Pada dasarnya, hijab adalah ketentuan wanita muslimah yang paling dibenci Barat karena bertolak belakang dengan budaya mereka. Orang-orang Eropa merasa bahwa segala hasil pemikiran mereka harus diterima oleh bangsa-bangsa lain di dunia. Mereka terobsesi membumikan trend wanita Eropa yang identik dengan modisme, hedonisme, kosmetisme dan keterpurukan wanita sebagai obyek seksualisme. Mereka ingin semua itu dimainkan oleh kaum wanita sendiri. Mereka berteriak kencang ketika obsesi itu mendapat perlawanan. Barat pantang bersikap toleran terhadap segala sesuatu yang menyalahi prinsip-prinsip mereka.

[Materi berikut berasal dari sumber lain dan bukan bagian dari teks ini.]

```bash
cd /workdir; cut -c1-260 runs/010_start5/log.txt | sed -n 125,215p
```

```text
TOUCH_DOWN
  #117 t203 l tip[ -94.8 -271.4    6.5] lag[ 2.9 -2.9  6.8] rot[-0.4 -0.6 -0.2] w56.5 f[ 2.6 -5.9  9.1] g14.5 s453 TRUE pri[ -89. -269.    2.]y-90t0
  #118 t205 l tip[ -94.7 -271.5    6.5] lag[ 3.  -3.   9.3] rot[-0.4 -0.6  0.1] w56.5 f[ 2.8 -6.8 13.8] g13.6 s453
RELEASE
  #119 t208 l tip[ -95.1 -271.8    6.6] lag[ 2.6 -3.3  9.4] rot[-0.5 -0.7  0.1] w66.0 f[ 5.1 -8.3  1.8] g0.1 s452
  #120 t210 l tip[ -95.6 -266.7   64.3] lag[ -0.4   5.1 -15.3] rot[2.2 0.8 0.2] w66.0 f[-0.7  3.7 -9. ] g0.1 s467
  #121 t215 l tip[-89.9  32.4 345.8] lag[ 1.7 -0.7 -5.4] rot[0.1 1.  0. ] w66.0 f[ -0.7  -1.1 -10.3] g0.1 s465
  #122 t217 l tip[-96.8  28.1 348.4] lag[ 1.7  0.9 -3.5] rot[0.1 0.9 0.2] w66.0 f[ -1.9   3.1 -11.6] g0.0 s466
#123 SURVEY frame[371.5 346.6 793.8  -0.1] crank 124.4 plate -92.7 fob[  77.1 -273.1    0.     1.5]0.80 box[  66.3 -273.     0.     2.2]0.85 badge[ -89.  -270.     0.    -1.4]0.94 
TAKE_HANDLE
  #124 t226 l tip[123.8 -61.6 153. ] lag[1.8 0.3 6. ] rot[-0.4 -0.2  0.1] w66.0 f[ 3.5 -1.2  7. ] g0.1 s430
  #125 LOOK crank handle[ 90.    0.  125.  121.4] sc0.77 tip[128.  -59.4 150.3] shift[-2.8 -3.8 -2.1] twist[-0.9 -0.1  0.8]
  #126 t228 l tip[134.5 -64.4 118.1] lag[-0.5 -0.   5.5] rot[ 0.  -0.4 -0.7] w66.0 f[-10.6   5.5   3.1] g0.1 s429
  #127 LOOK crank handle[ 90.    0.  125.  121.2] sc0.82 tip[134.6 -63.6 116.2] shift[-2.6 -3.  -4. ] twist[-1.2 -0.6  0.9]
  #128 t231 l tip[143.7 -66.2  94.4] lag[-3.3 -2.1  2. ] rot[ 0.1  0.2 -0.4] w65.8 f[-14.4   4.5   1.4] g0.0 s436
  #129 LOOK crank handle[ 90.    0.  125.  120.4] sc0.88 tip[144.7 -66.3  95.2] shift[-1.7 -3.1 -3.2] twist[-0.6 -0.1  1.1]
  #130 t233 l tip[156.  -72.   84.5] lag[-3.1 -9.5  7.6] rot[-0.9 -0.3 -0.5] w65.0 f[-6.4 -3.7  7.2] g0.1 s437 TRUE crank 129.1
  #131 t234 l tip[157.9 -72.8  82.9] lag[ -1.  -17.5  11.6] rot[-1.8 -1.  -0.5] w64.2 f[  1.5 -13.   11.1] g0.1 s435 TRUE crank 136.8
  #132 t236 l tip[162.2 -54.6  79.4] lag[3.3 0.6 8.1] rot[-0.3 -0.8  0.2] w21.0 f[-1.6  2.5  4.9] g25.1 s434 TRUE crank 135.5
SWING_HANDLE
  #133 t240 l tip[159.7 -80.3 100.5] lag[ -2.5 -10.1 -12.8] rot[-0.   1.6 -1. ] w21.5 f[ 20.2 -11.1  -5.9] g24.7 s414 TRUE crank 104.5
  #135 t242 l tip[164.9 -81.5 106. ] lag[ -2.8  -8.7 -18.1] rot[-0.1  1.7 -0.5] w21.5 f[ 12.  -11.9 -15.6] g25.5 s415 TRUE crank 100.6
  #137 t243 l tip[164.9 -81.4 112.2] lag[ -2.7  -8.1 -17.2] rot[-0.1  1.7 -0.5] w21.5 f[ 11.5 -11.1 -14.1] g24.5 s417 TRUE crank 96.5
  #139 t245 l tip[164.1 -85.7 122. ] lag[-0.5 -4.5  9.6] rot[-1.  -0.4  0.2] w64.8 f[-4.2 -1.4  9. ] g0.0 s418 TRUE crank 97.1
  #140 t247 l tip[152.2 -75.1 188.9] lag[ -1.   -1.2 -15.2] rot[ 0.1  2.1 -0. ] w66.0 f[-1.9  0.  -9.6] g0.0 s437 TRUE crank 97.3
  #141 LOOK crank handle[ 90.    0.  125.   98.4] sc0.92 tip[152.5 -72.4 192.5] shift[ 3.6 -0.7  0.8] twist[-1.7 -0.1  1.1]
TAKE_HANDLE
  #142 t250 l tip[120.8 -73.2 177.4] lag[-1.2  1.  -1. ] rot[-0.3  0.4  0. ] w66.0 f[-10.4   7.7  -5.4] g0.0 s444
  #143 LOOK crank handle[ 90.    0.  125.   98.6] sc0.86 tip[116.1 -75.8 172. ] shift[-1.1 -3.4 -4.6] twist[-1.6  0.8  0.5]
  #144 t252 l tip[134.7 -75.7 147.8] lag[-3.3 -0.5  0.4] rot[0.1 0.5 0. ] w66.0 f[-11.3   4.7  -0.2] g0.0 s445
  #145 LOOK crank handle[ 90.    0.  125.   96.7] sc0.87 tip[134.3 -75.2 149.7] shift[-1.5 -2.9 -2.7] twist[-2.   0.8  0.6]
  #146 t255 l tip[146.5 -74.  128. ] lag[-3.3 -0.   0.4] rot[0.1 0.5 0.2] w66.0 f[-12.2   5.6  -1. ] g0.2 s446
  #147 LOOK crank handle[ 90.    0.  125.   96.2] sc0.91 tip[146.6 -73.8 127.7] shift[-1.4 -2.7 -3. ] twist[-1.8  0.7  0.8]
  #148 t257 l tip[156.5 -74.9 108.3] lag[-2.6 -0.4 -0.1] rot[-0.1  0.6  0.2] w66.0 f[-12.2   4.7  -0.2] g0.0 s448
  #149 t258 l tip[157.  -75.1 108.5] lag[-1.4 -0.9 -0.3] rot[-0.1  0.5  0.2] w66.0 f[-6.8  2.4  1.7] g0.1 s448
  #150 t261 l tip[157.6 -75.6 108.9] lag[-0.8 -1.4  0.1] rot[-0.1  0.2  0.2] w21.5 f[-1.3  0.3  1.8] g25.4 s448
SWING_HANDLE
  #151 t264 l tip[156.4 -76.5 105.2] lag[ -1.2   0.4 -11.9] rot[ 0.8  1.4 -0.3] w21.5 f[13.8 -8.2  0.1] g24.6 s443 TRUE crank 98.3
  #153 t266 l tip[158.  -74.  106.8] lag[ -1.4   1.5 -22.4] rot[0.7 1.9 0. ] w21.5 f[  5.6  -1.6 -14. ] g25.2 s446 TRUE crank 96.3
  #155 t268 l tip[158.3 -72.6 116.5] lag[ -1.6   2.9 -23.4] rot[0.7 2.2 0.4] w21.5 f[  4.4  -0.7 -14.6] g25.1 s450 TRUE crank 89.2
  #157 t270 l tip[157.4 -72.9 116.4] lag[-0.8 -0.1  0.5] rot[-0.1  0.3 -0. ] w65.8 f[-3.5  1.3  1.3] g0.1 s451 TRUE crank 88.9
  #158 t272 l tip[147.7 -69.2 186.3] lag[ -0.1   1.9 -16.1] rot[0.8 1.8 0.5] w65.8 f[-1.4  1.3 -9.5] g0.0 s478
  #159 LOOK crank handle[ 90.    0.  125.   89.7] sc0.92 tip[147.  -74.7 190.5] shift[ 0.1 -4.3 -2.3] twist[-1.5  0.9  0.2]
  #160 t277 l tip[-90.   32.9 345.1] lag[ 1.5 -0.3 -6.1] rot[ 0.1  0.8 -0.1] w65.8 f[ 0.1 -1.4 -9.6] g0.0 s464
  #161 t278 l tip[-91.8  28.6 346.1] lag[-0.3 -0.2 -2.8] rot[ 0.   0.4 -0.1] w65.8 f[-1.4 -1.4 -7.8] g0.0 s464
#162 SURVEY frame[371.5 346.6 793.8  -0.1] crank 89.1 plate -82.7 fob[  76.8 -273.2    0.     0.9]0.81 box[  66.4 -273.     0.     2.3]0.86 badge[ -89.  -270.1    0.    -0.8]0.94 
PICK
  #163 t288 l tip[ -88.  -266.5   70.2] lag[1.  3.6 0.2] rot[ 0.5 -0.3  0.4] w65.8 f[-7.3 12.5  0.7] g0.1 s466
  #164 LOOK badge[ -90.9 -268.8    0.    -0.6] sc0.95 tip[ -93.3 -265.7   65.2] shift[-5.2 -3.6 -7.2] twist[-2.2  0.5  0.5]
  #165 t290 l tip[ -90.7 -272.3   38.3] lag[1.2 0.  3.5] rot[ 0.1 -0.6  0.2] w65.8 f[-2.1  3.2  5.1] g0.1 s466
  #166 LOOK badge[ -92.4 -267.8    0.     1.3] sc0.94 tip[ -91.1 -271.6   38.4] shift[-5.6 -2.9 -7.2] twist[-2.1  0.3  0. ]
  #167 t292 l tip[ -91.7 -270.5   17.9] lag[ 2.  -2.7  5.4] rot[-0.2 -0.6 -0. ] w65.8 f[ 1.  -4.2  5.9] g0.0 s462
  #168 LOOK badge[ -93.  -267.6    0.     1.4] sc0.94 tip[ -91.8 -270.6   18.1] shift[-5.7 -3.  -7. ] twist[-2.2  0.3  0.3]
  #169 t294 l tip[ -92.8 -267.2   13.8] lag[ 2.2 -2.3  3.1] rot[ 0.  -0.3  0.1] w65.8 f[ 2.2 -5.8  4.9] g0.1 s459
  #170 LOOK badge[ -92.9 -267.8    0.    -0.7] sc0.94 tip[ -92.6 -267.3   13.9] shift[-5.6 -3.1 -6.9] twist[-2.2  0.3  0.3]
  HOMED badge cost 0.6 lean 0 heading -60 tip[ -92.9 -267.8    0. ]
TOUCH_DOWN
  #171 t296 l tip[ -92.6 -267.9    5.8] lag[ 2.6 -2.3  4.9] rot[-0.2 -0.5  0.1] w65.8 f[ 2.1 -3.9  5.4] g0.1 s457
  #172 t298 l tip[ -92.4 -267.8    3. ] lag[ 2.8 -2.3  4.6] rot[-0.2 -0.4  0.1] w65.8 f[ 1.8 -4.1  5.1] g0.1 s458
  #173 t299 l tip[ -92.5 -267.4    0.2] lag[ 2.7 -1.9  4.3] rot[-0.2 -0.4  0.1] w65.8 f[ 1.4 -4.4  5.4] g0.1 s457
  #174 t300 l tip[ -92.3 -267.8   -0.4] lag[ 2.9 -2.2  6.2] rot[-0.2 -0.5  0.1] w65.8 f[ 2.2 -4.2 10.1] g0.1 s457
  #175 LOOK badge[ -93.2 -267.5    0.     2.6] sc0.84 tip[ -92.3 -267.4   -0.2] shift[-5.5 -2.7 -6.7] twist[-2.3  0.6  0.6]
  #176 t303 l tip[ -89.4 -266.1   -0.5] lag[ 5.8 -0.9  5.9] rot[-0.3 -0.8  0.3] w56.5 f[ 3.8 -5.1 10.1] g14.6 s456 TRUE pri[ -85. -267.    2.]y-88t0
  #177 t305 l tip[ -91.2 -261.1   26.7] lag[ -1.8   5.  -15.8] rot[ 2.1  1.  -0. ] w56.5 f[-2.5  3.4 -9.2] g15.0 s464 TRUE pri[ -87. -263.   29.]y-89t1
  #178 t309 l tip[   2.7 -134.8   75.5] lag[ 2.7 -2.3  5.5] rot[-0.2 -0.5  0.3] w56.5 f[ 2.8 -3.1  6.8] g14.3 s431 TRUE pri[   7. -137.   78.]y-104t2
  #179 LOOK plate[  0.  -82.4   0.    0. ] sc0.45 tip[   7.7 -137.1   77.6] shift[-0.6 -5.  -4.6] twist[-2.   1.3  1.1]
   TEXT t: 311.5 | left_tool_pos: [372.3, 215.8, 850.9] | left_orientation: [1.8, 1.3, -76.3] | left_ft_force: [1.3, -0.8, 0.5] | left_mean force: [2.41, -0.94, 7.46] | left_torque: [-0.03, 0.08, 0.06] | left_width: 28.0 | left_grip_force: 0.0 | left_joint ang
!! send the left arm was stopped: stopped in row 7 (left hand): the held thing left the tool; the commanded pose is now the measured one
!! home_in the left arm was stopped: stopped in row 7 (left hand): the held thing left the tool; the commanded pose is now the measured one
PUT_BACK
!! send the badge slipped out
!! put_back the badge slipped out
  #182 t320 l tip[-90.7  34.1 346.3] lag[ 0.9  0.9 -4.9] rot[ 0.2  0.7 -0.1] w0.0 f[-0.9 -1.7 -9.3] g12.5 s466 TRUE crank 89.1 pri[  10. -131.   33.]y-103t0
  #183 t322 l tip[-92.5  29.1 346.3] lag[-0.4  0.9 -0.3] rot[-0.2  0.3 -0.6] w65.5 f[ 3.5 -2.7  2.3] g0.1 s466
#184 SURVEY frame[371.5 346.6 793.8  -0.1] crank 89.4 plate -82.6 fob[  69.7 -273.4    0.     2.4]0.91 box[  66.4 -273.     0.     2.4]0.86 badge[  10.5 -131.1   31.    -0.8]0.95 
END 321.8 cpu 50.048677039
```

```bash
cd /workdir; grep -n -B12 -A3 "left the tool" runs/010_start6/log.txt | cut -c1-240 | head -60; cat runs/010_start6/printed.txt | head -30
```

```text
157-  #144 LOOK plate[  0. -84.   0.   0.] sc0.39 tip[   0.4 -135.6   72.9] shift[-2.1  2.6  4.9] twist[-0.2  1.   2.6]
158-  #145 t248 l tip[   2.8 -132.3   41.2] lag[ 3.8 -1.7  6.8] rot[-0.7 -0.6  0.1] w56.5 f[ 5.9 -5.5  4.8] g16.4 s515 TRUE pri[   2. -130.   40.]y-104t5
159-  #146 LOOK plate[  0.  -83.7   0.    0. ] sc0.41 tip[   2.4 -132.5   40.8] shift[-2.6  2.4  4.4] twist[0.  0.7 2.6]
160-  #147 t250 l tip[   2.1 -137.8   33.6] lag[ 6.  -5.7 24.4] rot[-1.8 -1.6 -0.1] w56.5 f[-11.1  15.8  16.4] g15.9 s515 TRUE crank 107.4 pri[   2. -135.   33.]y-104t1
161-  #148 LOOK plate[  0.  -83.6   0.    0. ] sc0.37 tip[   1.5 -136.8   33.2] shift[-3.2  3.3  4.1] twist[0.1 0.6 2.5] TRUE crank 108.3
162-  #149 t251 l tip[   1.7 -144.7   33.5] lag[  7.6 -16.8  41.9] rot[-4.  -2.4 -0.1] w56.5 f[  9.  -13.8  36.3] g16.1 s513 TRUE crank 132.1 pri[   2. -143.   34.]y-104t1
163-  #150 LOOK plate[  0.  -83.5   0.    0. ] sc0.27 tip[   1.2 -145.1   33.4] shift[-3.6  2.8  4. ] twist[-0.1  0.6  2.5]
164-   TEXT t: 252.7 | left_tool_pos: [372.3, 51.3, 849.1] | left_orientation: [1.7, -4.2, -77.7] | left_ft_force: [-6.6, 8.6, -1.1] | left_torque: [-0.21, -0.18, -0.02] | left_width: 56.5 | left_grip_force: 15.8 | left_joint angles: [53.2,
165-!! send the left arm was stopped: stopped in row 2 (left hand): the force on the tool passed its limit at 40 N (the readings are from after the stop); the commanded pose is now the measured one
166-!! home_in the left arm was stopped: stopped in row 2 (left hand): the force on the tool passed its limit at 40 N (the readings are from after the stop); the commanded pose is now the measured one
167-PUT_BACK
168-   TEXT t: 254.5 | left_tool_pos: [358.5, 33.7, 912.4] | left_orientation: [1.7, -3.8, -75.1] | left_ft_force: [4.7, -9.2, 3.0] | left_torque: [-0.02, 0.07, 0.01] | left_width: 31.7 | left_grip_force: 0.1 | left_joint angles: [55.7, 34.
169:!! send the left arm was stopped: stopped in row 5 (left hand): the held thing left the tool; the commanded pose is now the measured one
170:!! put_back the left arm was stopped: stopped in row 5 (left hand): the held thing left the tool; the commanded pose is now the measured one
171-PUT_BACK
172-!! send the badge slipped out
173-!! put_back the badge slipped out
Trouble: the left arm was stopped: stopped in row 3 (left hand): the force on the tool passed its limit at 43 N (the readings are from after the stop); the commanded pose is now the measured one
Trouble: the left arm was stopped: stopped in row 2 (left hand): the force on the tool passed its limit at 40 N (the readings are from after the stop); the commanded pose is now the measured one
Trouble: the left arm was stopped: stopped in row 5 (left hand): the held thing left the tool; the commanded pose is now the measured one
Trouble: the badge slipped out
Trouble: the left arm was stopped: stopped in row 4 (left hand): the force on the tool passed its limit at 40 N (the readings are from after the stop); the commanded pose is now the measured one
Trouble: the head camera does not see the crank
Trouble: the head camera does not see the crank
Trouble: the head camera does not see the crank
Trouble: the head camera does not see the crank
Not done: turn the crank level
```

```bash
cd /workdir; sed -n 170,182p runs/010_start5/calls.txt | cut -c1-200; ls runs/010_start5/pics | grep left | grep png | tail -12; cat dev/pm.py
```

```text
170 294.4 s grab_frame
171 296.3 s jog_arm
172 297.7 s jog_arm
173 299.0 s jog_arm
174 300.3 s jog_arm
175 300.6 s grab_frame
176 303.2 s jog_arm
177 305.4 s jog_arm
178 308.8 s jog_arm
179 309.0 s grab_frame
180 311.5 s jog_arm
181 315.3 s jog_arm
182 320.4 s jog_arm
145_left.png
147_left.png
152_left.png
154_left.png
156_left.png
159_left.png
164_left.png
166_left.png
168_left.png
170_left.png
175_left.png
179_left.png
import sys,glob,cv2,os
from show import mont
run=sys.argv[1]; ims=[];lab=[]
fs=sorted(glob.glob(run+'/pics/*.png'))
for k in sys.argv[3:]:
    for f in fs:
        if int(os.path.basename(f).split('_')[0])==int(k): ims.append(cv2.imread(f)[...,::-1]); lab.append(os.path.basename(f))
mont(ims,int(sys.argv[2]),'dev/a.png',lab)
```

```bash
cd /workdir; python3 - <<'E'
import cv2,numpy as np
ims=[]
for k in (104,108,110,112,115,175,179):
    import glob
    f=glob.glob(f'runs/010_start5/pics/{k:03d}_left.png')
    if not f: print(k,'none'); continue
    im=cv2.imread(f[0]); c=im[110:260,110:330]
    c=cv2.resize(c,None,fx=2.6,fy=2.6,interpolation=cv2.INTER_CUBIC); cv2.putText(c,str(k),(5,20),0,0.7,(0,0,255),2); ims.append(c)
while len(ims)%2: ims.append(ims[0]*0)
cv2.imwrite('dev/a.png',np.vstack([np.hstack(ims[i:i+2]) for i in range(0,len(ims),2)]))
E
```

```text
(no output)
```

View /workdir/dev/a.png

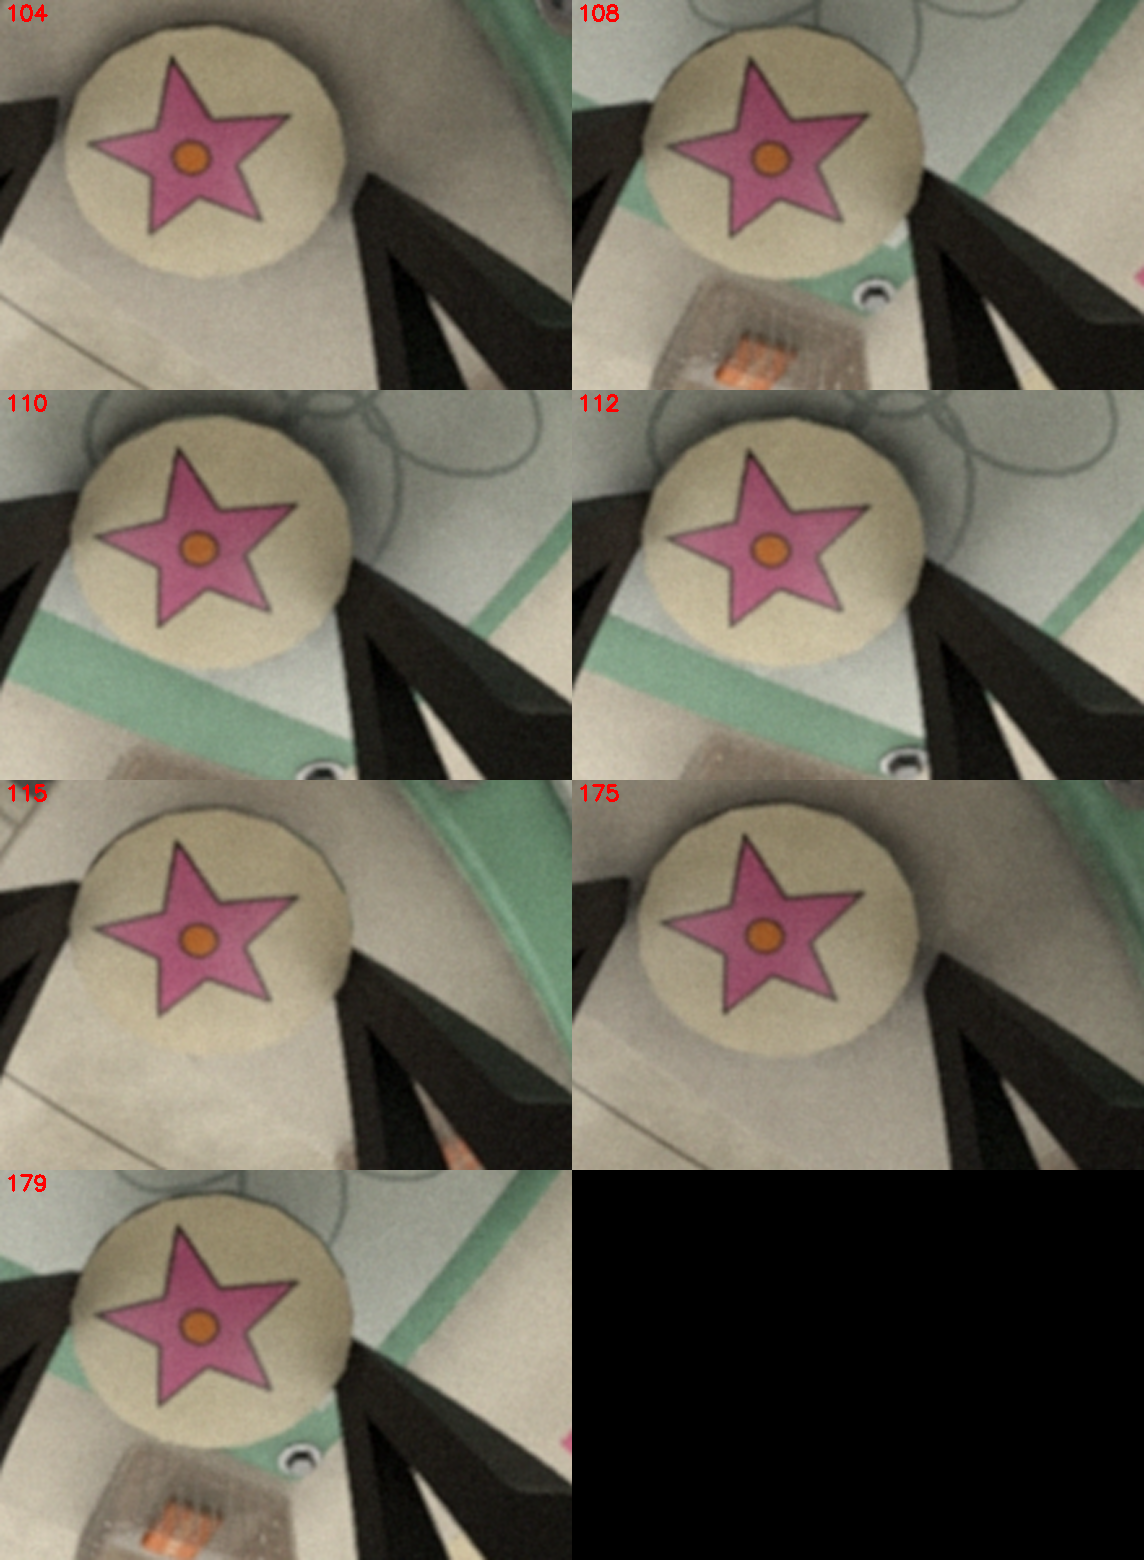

Hingga sekarang, Barat menebar segudang klaim kemanusiaan untuk memerangi tradisi hijab, menerapkan pergaulan bebas dengan anggapan bahwa ini adalah satu penghormatan bagi kaum wanita. Dalam beberapa tahun terakhir ini, upaya memerangi hijab terlihat gencar di Eropa, terutama Perancis dan Jerman. Barat selalu berusaha menekan habis-habisan setiap budaya non-Barat yang hendak menunjukkan eksistensinya.